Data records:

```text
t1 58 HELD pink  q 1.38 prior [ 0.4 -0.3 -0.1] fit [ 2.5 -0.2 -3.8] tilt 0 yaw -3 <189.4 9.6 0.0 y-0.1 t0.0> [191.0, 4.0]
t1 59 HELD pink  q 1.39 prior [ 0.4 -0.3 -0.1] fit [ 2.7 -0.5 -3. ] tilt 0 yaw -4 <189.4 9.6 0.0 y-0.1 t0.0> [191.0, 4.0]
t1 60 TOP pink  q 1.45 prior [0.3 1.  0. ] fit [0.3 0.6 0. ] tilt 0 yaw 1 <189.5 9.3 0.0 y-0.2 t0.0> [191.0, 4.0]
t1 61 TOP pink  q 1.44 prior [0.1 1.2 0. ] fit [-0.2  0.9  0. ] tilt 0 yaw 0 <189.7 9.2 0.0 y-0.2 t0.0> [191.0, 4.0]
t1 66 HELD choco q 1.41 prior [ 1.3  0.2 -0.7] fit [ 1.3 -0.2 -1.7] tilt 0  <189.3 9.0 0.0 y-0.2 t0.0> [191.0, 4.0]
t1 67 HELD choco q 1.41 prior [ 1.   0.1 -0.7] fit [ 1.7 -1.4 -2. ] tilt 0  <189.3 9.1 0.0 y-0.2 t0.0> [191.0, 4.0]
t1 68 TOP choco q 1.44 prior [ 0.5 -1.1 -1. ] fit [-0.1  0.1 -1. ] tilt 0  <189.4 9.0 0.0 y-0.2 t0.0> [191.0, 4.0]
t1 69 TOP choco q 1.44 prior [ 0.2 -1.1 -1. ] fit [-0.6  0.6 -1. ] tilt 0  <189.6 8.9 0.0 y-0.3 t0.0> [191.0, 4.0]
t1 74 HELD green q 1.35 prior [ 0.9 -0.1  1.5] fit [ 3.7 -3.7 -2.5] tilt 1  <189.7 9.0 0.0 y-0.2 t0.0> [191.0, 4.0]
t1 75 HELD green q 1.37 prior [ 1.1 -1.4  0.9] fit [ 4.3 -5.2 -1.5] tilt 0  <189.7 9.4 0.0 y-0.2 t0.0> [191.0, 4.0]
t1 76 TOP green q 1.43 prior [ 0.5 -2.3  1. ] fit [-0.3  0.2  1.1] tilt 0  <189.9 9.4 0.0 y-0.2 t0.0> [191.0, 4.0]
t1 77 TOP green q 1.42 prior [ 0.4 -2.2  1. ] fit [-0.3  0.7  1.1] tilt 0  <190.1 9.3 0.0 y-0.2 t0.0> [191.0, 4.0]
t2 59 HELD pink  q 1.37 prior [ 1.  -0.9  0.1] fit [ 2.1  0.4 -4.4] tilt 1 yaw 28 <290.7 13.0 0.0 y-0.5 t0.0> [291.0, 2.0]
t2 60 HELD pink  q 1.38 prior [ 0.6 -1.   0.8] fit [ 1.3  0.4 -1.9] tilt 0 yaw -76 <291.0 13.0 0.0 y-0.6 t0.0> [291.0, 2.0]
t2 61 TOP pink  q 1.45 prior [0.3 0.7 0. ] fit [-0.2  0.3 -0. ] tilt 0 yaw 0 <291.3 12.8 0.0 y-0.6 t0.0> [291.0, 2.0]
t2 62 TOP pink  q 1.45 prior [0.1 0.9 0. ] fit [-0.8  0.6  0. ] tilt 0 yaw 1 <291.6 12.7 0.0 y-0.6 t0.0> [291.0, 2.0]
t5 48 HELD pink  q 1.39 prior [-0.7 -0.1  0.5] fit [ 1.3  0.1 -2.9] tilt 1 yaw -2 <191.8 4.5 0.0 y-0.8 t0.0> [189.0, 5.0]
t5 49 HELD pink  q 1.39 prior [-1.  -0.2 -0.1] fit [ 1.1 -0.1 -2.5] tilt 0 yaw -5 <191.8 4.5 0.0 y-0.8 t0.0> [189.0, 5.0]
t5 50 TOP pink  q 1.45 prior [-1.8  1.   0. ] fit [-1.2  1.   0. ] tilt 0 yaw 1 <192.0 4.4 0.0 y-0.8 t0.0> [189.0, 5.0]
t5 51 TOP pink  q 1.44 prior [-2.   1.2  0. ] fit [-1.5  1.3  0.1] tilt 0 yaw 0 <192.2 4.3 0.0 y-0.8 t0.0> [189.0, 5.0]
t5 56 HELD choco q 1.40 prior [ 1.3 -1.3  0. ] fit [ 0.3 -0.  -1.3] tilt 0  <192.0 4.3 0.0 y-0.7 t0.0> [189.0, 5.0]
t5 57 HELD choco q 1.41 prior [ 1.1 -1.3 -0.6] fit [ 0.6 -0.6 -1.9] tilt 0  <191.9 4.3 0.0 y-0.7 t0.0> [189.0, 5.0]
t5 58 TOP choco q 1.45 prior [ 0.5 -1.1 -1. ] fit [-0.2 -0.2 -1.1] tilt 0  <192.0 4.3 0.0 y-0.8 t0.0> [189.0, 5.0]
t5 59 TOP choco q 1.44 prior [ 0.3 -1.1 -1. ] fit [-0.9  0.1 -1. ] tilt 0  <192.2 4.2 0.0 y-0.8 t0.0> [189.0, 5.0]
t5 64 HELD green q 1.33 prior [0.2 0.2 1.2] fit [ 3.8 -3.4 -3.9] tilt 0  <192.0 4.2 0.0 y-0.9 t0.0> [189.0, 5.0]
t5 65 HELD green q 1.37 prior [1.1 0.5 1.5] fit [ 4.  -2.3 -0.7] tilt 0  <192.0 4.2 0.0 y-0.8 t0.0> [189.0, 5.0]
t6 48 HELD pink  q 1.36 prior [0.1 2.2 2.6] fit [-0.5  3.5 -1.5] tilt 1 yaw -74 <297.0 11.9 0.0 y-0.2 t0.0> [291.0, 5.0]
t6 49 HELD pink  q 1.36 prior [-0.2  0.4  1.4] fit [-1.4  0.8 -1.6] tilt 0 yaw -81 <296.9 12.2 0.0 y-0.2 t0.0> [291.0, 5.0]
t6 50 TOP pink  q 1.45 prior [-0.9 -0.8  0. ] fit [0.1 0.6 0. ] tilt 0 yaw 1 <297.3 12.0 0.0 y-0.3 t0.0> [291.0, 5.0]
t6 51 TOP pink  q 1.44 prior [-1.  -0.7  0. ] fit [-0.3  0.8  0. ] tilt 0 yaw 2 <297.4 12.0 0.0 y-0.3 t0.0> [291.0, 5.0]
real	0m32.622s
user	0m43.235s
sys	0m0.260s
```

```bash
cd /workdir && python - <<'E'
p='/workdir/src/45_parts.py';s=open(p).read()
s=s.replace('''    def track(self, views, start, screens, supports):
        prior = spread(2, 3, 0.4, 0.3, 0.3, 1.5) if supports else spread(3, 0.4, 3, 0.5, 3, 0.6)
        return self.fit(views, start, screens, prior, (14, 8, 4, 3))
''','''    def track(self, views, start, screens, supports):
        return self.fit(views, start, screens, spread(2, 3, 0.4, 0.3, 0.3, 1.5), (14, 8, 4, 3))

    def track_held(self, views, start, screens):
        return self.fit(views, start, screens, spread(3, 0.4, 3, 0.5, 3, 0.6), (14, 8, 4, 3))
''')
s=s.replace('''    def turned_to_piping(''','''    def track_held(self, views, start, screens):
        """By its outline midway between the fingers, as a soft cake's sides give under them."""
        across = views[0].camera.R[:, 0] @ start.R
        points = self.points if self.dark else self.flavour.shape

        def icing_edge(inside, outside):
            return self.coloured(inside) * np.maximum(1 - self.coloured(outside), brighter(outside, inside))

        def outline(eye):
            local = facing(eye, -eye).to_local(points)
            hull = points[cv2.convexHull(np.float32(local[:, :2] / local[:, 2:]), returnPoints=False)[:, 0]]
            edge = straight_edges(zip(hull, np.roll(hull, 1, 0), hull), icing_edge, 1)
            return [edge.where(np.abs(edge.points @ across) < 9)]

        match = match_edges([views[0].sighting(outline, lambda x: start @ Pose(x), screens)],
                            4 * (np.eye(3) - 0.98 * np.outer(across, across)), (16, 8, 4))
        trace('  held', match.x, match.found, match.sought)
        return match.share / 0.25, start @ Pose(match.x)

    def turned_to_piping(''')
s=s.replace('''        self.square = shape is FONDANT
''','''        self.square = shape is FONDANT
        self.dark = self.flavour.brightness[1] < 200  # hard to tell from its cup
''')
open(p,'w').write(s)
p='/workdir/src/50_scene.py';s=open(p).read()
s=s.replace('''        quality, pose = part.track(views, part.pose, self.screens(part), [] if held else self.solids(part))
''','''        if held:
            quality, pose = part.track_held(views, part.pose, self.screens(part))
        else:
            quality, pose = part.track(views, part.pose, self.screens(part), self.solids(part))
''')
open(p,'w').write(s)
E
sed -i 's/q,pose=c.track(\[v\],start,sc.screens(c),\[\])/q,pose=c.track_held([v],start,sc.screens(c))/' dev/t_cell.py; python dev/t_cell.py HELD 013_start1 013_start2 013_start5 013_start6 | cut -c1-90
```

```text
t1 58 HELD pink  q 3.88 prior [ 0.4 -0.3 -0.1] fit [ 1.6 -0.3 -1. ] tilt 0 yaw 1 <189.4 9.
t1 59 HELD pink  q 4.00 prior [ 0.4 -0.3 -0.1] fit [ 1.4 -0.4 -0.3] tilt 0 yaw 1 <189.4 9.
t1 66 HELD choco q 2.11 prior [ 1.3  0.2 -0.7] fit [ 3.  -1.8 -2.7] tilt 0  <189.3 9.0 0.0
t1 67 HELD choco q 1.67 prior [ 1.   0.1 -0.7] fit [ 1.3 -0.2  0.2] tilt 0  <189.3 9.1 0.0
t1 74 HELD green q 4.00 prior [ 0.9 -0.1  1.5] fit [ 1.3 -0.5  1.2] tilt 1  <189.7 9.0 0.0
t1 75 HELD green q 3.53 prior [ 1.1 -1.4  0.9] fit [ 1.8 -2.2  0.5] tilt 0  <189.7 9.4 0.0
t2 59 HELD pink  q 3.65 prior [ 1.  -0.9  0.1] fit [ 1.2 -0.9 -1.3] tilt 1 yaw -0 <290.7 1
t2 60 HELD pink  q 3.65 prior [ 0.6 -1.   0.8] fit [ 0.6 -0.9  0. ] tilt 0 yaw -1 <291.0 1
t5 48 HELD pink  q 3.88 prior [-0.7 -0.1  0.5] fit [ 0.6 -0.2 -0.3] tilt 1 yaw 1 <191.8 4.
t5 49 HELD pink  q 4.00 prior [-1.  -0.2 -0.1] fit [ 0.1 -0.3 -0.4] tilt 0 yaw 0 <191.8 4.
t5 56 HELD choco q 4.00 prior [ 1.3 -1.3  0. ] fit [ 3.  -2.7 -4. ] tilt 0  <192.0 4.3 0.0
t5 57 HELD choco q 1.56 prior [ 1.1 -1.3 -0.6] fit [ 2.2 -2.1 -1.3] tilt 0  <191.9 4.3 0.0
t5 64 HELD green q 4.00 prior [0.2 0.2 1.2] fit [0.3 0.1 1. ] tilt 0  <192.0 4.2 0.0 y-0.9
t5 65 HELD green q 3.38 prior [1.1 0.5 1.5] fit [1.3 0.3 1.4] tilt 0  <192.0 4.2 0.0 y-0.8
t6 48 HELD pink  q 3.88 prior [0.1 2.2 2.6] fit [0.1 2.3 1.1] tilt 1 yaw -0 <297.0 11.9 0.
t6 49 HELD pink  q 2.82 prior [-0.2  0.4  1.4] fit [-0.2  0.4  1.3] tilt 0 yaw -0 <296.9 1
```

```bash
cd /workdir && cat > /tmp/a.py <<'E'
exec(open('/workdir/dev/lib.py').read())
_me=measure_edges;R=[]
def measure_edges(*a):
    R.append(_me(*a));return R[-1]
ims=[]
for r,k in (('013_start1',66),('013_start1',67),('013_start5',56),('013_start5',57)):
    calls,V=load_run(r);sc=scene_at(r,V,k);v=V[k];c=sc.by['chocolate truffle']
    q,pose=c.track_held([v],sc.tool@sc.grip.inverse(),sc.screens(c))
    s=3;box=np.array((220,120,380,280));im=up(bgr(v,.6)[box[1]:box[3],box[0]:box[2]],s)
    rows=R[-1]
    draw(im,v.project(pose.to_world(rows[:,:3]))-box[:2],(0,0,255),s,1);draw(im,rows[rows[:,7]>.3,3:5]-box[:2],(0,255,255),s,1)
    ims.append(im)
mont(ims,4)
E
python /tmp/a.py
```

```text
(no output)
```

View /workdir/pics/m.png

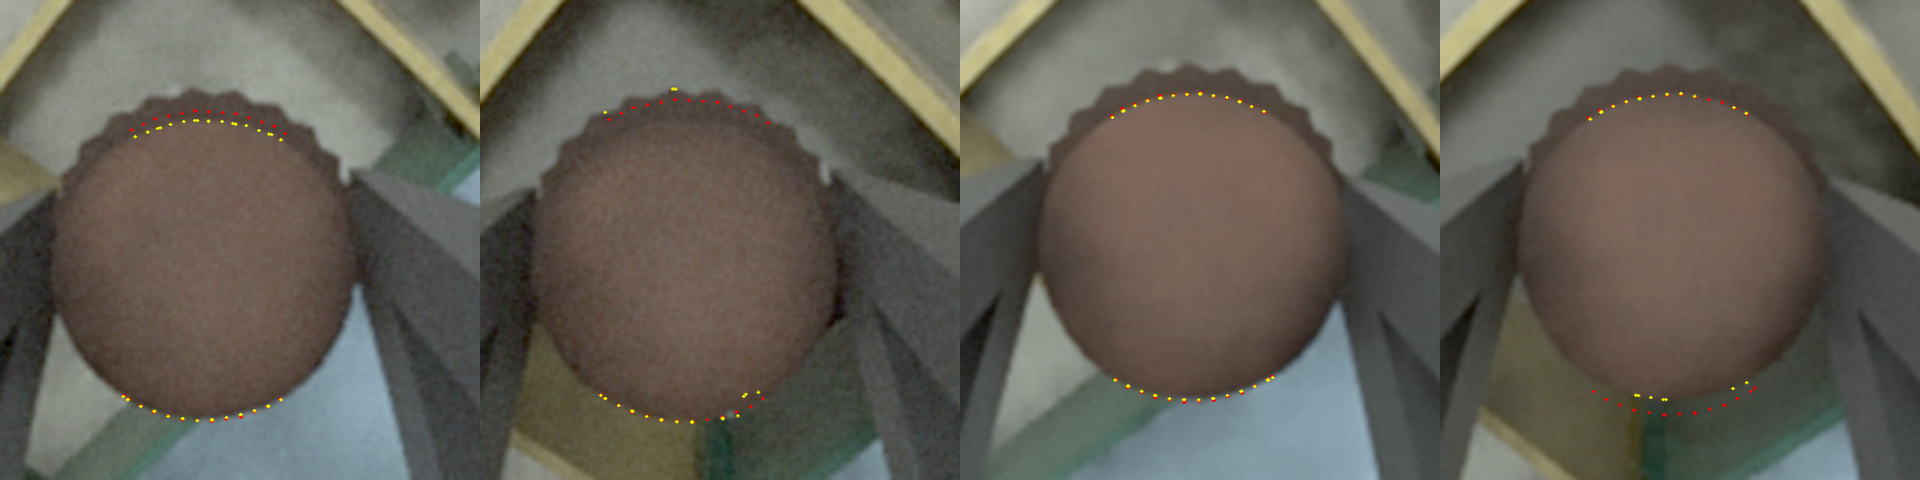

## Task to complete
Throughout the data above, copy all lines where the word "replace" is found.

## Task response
s=s.replace('''    def track(self, views, start, screens, supports):
s=s.replace('''    def turned_to_piping(''','''    def track_held(self, views, start, screens):
s=s.replace('''        self.square = shape is FONDANT
s=s.replace('''        quality, pose = part.track(views, part.pose, self.screens(part), [] if held else self.solids(part))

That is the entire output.